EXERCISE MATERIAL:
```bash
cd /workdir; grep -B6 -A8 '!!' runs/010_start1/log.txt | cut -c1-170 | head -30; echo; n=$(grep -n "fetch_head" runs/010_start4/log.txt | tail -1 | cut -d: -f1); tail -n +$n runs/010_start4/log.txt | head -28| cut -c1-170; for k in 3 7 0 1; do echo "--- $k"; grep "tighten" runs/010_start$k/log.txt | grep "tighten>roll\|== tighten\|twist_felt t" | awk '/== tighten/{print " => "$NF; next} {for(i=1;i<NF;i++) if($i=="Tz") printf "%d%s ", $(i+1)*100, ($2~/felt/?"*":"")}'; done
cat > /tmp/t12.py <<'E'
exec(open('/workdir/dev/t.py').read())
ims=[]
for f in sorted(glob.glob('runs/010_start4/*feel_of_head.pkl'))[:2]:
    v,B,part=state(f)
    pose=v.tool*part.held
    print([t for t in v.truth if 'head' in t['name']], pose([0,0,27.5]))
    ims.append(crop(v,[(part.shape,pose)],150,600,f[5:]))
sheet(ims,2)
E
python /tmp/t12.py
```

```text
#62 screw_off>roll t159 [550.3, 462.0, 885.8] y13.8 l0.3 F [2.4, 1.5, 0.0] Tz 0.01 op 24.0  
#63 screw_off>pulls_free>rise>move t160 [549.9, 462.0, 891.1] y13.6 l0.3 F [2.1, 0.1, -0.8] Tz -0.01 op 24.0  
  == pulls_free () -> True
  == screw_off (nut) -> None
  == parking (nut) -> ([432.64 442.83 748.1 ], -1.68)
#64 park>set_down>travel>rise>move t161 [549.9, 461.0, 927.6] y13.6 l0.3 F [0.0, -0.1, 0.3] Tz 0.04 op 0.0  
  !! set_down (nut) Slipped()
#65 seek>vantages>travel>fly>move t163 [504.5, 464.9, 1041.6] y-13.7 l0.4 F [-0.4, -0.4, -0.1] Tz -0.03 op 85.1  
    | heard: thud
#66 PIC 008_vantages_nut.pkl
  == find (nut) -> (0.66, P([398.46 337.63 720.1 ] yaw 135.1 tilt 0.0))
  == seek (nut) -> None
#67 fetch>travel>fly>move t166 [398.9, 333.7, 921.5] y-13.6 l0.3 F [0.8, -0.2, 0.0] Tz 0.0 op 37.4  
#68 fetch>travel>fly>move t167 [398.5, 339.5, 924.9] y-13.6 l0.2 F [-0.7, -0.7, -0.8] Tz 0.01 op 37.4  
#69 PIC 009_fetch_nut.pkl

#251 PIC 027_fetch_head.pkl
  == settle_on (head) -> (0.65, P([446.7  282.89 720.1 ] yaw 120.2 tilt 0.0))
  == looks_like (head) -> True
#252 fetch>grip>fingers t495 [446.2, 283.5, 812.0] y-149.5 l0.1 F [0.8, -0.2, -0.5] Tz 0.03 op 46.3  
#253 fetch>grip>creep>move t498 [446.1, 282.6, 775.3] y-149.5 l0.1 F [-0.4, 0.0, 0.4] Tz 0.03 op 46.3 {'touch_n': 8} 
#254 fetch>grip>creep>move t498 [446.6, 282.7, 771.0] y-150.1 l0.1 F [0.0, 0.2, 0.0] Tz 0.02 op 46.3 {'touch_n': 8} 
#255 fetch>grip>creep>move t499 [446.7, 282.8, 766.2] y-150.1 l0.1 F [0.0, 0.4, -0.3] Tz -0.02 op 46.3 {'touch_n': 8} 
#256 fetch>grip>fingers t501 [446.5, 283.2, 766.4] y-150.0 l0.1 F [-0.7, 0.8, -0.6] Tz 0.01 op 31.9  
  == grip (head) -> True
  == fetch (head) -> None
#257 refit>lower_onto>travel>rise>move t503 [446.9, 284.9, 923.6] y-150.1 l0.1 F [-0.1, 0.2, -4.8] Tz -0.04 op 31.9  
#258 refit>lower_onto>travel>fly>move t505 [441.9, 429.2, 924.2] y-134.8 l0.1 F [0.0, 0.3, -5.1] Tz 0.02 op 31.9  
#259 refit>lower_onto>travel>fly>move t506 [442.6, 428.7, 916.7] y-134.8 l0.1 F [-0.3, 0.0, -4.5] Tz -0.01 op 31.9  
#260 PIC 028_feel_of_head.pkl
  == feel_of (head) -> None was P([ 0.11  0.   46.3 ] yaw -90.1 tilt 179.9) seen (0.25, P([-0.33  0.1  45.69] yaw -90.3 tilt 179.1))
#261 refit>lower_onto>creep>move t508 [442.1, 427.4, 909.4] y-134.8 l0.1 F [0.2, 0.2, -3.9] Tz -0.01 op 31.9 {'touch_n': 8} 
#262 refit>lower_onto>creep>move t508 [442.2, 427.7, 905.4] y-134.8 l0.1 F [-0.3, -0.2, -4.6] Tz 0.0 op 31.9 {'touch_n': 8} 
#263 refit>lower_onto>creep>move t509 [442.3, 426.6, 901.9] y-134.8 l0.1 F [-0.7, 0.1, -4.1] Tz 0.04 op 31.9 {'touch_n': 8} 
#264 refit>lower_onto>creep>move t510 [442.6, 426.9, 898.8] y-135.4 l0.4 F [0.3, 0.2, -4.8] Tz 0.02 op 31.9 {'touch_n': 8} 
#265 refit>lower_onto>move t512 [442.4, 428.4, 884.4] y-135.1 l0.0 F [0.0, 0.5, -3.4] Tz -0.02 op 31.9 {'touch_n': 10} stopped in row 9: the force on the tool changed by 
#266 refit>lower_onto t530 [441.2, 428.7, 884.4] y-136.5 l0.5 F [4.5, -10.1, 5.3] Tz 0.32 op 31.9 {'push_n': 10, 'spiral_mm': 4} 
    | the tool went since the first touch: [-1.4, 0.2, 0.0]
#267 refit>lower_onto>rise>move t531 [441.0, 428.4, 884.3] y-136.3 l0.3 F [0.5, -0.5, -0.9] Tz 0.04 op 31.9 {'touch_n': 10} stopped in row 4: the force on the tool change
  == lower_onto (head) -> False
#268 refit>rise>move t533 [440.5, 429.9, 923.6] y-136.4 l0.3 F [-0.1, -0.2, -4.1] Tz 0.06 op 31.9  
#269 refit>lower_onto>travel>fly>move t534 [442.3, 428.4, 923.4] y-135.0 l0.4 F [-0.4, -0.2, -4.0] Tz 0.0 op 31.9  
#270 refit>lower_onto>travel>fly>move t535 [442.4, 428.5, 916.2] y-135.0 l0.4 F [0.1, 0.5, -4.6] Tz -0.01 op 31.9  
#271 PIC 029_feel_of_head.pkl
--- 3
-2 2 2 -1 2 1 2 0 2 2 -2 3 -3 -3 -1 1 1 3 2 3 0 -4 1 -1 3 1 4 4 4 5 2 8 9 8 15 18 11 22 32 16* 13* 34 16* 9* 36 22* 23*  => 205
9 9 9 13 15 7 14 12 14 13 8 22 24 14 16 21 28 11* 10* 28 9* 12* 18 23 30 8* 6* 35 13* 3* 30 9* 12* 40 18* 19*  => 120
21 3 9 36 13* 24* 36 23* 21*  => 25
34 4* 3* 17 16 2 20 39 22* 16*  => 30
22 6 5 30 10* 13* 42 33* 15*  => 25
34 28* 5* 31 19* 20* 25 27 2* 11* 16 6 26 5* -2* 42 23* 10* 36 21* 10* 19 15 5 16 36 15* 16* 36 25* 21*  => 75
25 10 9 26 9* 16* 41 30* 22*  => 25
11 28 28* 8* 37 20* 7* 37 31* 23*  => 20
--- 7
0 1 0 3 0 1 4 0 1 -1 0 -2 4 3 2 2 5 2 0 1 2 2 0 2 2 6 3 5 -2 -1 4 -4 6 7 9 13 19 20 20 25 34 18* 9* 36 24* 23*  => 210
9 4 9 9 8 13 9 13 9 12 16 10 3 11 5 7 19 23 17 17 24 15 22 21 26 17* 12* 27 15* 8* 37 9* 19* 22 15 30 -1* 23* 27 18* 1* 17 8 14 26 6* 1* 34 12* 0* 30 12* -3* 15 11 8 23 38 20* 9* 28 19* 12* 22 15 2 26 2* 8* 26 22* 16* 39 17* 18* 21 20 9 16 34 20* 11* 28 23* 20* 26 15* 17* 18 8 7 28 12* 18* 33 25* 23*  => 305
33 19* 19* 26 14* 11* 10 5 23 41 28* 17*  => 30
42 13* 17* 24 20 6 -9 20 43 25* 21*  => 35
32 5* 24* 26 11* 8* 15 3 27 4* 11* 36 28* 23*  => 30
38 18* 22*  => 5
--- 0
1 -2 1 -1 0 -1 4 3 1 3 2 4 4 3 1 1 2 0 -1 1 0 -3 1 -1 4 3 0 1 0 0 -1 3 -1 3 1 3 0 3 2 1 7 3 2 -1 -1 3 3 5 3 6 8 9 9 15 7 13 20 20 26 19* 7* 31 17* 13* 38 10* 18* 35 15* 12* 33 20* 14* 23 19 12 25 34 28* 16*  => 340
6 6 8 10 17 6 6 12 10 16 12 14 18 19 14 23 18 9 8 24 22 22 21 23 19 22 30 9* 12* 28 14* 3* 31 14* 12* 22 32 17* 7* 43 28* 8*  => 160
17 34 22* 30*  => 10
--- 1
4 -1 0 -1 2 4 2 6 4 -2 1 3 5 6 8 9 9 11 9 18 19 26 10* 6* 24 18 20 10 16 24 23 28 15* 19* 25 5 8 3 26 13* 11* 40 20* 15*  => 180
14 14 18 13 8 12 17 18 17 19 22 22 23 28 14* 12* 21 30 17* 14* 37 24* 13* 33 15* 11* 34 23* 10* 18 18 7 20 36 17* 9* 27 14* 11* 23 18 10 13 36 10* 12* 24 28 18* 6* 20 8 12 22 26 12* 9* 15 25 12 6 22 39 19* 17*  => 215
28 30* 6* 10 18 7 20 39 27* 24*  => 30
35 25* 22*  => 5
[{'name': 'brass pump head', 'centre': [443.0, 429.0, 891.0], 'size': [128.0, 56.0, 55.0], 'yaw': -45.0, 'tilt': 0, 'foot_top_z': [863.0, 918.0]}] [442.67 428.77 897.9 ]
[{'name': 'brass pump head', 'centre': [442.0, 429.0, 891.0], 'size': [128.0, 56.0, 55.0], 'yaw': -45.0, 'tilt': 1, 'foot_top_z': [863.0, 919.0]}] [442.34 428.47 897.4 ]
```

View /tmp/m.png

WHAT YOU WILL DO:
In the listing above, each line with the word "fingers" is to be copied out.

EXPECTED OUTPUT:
#252 fetch>grip>fingers t495 [446.2, 283.5, 812.0] y-149.5 l0.1 F [0.8, -0.2, -0.5] Tz 0.03 op 46.3  
#256 fetch>grip>fingers t501 [446.5, 283.2, 766.4] y-150.0 l0.1 F [-0.7, 0.8, -0.6] Tz 0.01 op 31.9  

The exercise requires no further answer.